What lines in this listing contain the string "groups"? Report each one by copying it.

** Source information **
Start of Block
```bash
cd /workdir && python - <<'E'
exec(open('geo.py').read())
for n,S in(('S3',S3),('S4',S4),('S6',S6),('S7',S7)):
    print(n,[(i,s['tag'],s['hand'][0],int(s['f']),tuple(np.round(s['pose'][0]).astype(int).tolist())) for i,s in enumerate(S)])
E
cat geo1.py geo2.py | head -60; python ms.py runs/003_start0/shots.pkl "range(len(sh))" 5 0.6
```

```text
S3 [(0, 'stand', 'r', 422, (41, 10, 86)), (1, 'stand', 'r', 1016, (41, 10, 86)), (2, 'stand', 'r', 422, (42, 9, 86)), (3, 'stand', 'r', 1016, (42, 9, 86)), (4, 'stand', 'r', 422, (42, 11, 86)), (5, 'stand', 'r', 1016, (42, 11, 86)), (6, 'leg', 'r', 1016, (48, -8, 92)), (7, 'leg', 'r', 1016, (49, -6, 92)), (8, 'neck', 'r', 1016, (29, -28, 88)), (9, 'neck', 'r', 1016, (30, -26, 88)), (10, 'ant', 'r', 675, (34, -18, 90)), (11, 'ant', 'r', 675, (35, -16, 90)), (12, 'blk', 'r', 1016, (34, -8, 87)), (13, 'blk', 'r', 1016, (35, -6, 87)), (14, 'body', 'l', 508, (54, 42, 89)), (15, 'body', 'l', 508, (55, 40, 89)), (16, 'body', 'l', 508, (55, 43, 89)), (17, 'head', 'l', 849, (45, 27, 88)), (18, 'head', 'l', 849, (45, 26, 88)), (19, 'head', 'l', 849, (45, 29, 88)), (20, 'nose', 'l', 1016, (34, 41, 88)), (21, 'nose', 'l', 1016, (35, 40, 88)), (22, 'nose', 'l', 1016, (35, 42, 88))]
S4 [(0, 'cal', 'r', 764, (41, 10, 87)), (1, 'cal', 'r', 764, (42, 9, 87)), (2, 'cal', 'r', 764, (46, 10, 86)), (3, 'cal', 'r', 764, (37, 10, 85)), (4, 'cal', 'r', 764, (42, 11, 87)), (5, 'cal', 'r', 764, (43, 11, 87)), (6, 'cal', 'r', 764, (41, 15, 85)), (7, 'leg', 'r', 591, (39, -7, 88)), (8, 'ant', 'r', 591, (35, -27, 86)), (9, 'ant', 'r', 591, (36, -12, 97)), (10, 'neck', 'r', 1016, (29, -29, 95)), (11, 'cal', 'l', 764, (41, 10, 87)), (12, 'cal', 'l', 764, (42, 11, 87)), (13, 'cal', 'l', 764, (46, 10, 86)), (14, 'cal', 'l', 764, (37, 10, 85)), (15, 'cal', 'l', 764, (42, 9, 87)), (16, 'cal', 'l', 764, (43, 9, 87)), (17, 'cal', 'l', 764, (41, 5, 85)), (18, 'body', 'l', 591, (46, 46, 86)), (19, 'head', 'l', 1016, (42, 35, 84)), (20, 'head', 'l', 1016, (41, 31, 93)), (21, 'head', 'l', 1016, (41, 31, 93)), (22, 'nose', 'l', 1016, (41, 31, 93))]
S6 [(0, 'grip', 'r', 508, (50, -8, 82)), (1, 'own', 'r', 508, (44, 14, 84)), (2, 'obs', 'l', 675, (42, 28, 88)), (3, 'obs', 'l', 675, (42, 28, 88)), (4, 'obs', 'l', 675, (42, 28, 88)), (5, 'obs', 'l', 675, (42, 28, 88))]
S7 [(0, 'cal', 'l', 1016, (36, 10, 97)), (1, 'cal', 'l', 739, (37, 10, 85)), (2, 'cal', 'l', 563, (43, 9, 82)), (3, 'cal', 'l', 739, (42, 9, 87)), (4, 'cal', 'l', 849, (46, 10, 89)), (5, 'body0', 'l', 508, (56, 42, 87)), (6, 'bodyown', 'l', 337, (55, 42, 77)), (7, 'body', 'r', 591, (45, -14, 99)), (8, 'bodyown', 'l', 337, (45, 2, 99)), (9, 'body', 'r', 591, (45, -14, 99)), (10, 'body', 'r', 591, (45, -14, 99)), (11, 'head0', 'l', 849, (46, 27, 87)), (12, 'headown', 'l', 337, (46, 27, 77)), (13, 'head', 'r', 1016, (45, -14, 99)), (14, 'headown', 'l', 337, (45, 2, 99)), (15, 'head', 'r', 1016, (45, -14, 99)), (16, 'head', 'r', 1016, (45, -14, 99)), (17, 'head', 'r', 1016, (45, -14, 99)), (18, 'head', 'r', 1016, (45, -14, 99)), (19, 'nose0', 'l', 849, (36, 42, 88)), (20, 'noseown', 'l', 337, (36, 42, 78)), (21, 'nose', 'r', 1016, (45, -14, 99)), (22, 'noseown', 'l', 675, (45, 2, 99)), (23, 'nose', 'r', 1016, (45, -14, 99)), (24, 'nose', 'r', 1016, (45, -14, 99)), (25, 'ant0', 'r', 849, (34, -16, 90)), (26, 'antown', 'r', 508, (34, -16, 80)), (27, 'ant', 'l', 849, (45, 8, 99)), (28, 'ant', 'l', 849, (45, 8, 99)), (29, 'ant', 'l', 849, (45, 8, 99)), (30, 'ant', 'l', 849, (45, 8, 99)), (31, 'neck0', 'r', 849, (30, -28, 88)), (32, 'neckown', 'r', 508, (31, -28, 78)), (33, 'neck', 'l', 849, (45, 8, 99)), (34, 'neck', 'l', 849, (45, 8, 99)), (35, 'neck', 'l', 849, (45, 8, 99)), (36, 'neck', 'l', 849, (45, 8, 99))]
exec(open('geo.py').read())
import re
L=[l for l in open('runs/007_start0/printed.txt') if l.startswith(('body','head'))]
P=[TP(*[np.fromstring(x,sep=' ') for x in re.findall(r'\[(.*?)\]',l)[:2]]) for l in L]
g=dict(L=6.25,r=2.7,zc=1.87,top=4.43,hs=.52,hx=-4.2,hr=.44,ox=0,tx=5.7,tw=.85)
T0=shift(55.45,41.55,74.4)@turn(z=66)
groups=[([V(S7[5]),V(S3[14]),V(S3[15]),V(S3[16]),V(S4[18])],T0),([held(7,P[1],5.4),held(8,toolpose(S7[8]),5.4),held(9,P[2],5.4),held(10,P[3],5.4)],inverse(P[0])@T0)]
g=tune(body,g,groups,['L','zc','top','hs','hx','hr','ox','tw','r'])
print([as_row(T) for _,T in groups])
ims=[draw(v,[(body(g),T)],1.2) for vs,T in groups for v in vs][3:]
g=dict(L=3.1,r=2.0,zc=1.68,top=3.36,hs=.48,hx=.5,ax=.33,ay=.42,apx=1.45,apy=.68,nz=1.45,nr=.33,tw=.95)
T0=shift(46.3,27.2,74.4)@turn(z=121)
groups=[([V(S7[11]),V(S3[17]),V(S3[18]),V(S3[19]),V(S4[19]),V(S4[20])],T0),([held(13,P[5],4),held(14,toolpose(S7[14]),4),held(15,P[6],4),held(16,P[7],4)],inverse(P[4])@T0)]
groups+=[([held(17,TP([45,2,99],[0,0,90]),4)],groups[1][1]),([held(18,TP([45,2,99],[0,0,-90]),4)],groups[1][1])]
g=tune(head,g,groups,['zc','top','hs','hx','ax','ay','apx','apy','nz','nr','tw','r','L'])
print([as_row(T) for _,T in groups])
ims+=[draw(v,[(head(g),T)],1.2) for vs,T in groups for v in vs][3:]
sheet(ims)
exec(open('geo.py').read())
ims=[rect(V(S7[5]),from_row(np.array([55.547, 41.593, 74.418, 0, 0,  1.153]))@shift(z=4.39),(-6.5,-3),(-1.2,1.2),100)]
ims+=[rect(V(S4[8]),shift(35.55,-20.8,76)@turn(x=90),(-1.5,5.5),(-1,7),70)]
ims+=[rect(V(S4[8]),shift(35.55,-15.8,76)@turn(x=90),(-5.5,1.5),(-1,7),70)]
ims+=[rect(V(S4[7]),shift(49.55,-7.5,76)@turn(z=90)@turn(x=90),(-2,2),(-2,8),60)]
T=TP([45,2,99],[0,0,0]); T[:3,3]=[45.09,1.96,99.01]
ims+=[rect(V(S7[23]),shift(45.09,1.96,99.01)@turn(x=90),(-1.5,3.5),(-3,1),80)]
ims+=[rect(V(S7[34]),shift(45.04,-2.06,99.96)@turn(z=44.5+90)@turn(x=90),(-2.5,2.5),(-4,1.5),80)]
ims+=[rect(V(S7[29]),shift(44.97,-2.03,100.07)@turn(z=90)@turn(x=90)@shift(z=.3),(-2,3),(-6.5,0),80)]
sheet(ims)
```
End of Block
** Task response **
groups=[([V(S7[5]),V(S3[14]),V(S3[15]),V(S3[16]),V(S4[18])],T0),([held(7,P[1],5.4),held(8,toolpose(S7[8]),5.4),held(9,P[2],5.4),held(10,P[3],5.4)],inverse(P[0])@T0)]
g=tune(body,g,groups,['L','zc','top','hs','hx','hr','ox','tw','r'])
print([as_row(T) for _,T in groups])
ims=[draw(v,[(body(g),T)],1.2) for vs,T in groups for v in vs][3:]
groups=[([V(S7[11]),V(S3[17]),V(S3[18]),V(S3[19]),V(S4[19]),V(S4[20])],T0),([held(13,P[5],4),held(14,toolpose(S7[14]),4),held(15,P[6],4),held(16,P[7],4)],inverse(P[4])@T0)]
groups+=[([held(17,TP([45,2,99],[0,0,90]),4)],groups[1][1]),([held(18,TP([45,2,99],[0,0,-90]),4)],groups[1][1])]
g=tune(head,g,groups,['zc','top','hs','hx','ax','ay','apx','apy','nz','nr','tw','r','L'])
print([as_row(T) for _,T in groups])
ims+=[draw(v,[(head(g),T)],1.2) for vs,T in groups for v in vs][3:]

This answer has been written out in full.